A garantia de que estudantes e professores irão conseguir êxito nos processos de musicalização na escola não perpassa o domínio técnico sobre a música. Antes se ancoram na ampliação do repertório musical e pela fruição do belo em diálogo com as vivências compartilhadas a partir de uma cultura musical. 

É preciso engajar professores de arte

Pensemos a prática pedagógica pouco inclusiva encenada por um professor de arte. Importa observar quais aspectos de sua prática se distanciam de uma implicação com o fazer pedagógico.

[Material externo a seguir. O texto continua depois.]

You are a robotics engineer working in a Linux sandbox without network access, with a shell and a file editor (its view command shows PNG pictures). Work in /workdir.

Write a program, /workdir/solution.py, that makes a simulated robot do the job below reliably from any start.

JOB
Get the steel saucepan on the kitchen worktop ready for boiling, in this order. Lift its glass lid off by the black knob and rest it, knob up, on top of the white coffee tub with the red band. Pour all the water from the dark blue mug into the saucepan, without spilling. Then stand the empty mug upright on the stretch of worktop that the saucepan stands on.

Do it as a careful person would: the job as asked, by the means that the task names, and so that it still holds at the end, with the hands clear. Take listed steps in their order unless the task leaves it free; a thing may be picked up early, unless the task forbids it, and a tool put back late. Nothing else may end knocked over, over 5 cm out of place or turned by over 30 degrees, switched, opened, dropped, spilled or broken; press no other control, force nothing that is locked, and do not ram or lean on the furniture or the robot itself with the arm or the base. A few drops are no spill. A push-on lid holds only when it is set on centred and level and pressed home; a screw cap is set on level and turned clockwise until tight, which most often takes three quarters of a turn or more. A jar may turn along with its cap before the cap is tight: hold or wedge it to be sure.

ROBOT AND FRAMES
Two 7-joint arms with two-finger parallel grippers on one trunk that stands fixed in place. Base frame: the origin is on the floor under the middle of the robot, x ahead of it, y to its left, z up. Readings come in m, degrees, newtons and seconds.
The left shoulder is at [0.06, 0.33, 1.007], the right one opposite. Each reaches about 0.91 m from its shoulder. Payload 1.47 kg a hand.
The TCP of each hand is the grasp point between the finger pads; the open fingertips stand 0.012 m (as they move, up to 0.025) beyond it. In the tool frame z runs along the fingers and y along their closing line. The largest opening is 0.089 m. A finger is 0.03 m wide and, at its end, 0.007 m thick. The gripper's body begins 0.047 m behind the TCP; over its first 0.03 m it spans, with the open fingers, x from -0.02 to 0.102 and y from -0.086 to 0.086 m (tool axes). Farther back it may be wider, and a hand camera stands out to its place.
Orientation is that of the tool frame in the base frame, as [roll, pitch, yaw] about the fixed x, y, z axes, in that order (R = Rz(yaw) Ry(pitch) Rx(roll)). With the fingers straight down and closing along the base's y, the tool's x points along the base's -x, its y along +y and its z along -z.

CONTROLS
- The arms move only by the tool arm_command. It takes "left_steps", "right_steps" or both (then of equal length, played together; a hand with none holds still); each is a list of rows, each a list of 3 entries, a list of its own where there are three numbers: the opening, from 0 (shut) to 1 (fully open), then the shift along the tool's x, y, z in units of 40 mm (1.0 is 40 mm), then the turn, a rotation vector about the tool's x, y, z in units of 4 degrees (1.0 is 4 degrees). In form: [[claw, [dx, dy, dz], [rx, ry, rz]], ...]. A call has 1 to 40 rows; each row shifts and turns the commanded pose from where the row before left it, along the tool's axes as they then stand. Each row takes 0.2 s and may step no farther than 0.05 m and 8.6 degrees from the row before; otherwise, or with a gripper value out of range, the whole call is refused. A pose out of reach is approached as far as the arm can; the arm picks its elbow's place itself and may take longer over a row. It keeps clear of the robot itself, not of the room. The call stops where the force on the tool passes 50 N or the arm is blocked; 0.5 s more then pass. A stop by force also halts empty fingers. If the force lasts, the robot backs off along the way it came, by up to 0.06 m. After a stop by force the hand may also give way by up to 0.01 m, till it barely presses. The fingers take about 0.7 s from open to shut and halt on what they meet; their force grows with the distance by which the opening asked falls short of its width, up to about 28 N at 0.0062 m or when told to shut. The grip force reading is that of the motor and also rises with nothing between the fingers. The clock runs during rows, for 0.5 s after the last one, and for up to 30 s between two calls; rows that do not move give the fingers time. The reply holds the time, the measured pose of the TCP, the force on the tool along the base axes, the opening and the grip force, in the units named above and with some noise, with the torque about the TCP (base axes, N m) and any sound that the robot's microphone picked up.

É preciso que se contemple as concepções de uma musicalização entre os estudantes no ambiente da escola. Essa concepção é apontada nos conceitos elencados anteriormente por Regina Luzia Marcondes de Arruda Lima.

Pensemos que a prática defendida por este professor, ao limitar as ações dos estudantes apenas a escuta e ao debate, deixa de considerar outros importantes aspectos do processo de musicalização. Seus alunos não podem abrir os olhos e devem ficar em silêncio durante a escuta de uma música infantil. A turma é dos primeiros anos do ensino fundamental.

Desse modo, estudantes terão uma percepção limitada sobre a ressonância musical e os seus efeitos sobre seus corpos e dos outros colegas ao permanecerem todos de olhos fechados. Eles nunca saberão quais reações seus colegas tiveram ao ouvir determinada música. Esta capacidade de compartilhar percepções é um componente fundamental no processo de musicalização para crianças e adolescentes. 

O desafio é a criação do diálogo ativo

Outro ponto que merece atenção ao analisar a prática pedagógica deste professor é o fato de ter obrigado seus estudantes a permanecerem em silêncio. Um fator de interesse para a apreciação musical é a capacidade de memorização dos sons. Para que isso ocorra é indispensável a repetição dos sons escutados.

A criança repete sons com a boca na tentativa de imitá-los e consegue memorizar sonoridades peculiares no seu dia a dia. Se a música é uma linguagem natural do ser humano seria incoerente limitar o aprendizado à mera escuta passiva.

Constituir um repertório musical vai muito além da assimilação passiva de uma música. É nessa constituição plural que a musicalização atinge seu papel social. Criar um espaço de diálogo entre os sujeitos, não apenas no âmbito da música, mas também na fala.